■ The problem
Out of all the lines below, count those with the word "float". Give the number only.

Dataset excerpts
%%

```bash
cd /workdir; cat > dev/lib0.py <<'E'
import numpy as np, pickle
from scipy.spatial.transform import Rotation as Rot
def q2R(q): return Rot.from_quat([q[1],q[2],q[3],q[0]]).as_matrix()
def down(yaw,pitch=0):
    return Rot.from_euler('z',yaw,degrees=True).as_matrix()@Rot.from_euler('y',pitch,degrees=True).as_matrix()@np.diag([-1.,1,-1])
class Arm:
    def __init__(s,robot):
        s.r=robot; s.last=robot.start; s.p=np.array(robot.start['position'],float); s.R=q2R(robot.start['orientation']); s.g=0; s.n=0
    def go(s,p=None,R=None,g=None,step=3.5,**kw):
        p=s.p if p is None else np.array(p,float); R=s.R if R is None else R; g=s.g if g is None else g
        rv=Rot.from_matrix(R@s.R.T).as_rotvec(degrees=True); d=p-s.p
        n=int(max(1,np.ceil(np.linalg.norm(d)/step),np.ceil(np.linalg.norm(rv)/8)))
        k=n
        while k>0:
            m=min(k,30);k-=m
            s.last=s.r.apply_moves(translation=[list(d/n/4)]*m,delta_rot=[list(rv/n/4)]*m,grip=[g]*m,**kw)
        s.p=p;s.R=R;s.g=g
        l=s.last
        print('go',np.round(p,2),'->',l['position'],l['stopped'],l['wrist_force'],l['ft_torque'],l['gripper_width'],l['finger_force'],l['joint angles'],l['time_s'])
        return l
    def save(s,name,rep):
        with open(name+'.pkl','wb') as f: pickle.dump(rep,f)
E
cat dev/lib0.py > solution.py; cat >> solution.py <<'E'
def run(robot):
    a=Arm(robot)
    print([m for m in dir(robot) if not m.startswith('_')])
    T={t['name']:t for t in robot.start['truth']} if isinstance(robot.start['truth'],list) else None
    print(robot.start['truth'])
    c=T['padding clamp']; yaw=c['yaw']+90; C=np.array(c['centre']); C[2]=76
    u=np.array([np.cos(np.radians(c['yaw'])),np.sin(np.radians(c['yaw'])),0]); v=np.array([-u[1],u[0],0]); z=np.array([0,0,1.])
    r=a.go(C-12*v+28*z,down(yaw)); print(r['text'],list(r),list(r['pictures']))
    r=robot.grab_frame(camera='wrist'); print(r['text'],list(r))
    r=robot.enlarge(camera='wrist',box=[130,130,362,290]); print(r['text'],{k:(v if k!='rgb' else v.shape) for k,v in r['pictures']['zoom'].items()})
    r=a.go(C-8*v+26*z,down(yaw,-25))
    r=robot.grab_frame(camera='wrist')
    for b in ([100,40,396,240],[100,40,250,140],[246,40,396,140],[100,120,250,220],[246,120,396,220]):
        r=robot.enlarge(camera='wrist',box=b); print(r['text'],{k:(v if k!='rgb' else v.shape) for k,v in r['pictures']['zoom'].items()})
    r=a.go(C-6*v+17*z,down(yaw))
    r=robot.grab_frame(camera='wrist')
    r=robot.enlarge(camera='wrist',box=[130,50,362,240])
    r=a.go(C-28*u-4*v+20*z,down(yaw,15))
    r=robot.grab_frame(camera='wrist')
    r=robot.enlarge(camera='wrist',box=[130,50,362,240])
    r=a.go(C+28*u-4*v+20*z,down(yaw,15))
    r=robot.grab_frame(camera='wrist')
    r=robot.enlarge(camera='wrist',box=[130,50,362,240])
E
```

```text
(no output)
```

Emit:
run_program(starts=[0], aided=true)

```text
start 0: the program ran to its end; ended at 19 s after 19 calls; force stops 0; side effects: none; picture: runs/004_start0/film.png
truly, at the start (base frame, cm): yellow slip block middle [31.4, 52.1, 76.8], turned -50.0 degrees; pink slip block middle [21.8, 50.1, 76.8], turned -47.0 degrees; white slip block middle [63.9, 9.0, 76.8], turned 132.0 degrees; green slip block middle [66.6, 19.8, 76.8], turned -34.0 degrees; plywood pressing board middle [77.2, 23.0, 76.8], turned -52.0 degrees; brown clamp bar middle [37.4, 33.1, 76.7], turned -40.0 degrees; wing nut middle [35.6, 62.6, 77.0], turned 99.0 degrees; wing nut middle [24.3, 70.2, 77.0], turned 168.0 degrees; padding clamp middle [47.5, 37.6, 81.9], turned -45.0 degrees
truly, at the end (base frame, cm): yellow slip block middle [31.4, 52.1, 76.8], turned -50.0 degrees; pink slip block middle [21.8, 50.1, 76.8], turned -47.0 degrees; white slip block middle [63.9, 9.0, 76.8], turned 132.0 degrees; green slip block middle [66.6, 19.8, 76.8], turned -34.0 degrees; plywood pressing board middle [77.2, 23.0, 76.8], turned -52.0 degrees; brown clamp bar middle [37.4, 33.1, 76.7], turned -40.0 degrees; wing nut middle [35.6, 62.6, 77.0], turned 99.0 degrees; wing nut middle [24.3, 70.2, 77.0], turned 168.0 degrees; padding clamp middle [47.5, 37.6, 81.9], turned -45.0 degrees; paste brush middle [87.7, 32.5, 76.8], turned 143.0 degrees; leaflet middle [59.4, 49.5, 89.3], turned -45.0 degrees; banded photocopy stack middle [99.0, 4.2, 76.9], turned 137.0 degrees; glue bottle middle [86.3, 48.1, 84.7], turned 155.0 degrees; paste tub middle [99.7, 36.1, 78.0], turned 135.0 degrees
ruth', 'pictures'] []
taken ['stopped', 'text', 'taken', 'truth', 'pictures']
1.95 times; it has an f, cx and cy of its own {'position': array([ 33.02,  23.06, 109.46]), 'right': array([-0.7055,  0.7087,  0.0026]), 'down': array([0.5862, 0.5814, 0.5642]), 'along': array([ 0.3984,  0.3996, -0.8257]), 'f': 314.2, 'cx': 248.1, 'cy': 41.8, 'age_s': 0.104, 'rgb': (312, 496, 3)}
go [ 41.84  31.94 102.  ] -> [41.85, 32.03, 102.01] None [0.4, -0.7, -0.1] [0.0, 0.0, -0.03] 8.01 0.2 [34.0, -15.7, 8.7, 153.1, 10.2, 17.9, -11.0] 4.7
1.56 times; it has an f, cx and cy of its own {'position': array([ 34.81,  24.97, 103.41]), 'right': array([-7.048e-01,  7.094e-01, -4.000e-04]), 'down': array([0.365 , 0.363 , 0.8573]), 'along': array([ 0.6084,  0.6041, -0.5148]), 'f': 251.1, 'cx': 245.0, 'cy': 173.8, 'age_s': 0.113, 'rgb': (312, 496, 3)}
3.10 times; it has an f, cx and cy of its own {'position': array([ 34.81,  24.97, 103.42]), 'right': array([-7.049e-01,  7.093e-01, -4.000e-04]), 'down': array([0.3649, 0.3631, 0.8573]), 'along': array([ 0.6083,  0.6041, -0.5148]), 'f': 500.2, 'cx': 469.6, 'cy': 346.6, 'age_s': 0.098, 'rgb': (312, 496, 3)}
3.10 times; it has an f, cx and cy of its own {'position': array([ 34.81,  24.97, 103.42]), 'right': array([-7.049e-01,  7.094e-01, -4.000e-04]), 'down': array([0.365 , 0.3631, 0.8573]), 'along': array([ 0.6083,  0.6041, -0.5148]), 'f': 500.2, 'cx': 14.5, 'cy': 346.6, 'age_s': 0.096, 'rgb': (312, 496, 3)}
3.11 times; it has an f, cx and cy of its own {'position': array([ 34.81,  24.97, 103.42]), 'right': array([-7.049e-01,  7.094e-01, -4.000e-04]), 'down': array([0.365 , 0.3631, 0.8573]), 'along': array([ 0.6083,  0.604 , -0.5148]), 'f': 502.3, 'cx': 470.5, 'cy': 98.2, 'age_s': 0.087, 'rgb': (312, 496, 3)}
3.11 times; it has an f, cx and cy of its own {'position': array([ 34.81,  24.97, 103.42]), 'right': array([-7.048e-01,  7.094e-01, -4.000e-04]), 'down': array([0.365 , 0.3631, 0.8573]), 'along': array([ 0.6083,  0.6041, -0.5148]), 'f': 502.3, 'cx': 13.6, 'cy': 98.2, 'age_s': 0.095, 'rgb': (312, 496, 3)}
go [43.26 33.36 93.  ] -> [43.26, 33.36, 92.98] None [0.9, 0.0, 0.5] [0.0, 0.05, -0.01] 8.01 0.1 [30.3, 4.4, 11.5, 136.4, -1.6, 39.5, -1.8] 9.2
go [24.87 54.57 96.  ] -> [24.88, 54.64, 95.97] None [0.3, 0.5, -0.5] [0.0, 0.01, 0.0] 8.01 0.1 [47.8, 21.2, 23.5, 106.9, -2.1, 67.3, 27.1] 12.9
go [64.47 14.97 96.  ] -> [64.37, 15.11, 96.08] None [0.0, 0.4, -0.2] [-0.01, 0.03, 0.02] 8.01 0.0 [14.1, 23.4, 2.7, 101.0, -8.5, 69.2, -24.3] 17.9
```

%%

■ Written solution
2